Uses and limits of empirical data in measuring and modeling human lead exposure
Environmental Health Perspectives
This paper examines the uses and limits of empirical data in evaluating measurement and modeling approaches to human lead exposure. Empirical data from experiment or observation or both have been used in studies of lead exposure. For example, experimental studies have elucidated and quantified physiologic or biokinetic parameters of lead exposure under controlled conditions. Observation, i.e., epidemiology, has been widely applied to study population exposures to lead. There is growing interest
... in the use of lead exposure prediction models and their evaluation before use in risk assessment. Empirical studies of lead exposure must be fully understood, especially their limits, before they are applied as "standards" or reference information for evaluation of exposure models, especially the U.S. Environmental Protection Agency's lead biokinetic model that is a focus of this article.
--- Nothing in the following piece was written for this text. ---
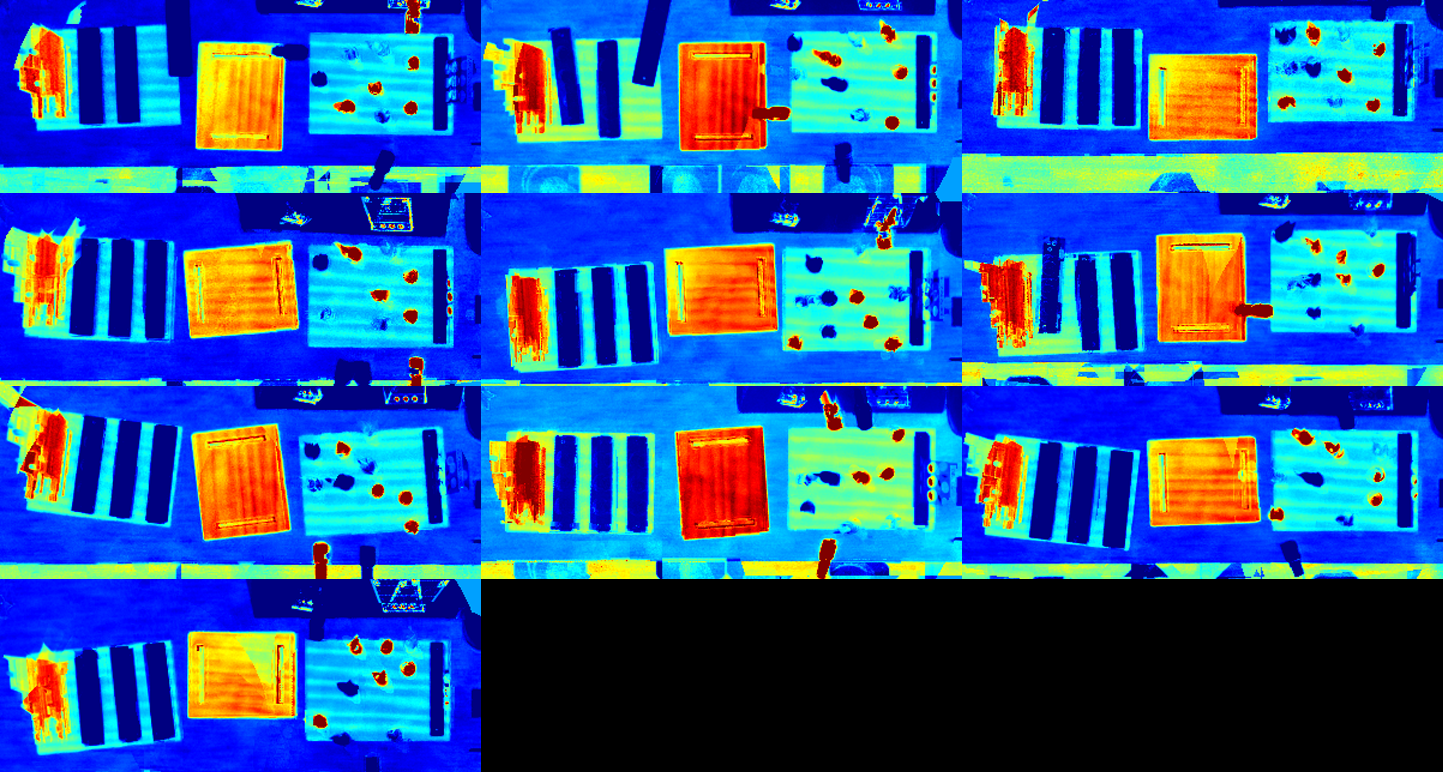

Empirical and modeled datasets for lead exposure may not agree due to a) problems with the observational data or b) problems with the model; caution should be exercised before either a model or observational data are rejected. There are at least three sources of discordance in cases where there is lack of agreement: a) empirical data are accurate but the model is flawed; b) the model is valid but reference empirical data are inaccurate; or c) neither empirical data nor model is accurate, and each is inaccurate in different ways. This paper evaluates some of the critical empirical inputs to biokinetic models, especially lead bioavailability.